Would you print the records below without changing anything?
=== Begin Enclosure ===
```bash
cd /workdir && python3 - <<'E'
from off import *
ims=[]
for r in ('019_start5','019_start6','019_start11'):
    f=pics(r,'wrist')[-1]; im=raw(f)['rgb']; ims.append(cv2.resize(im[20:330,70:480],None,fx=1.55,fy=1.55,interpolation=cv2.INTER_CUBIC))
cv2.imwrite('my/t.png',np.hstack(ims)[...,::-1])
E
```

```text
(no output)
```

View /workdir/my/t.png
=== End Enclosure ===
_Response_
```bash
cd /workdir && python3 - <<'E'
from off import *
ims=[]
for r in ('019_start5','019_start6','019_start11'):
    f=pics(r,'wrist')[-1]; im=raw(f)['rgb']; ims.append(cv2.resize(im[20:330,70:480],None,fx=1.55,fy=1.55,interpolation=cv2.INTER_CUBIC))
cv2.imwrite('my/t.png',np.hstack(ims)[...,::-1])
E
```

```text
(no output)
```

View /workdir/my/t.png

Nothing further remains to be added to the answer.